The transitions obviously depended on technological change and economic incentives. While these were also facilitated by capital endowment, the factors by themselves do not seem to be sufficient. Because ancient societies too, like we observe today, were often institutionally rigid in production methods and social organization. Thus, archeological record and its interpretation proposes that it was primarily military competition that brought about transitions.

It was solitary, the threat of violence that generated solid demands for formulating new rules of the game. Therefore new institutions to guarantee the groups’ survival emerged. In this milieu, we can categorize all of human history into three kinds of social orders. The first was Foraging Order, which represents the characteristics of small social groups of early hunter-gatherer societies. Other two major social orders ascended over the preceding ten millennia.

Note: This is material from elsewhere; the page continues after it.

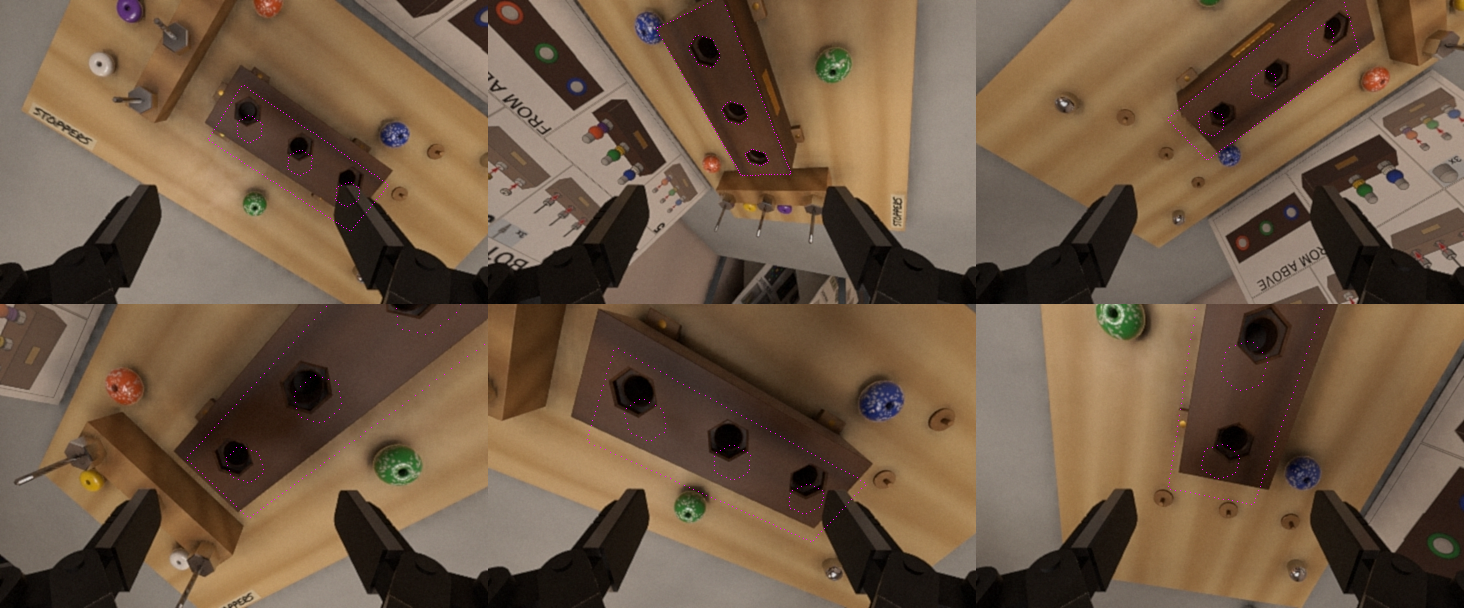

Douglass North, an American economist known for his work in economic history, classified them as Limited Access Order (LAO) and Open Access Order (OAO). Limited Access Order or natural state, is a type of setting in which the political system manipulates the economic system. In simpler words, LAO limits political or economic opportunities to the privileged class only. Elite groups deliberately restrict entry of a common citizen to avail these economic and political opportunities. This is basically a part of the solution to control violence.

We can classify Limited Access Order, also known as Natural State, into three categories i.e., fragile, basic and mature natural state. Fragile natural state can only support the state machinery for sake of the state only. Basic natural state can back few organizations but within the overall apparatus of the state. Mature natural state can support a wide-ranging organization within or outside the domain of state apparatus. Whereas, OAO does not. hypothetically speaking, restrict political and economic opportunities to any class and is open for everyone.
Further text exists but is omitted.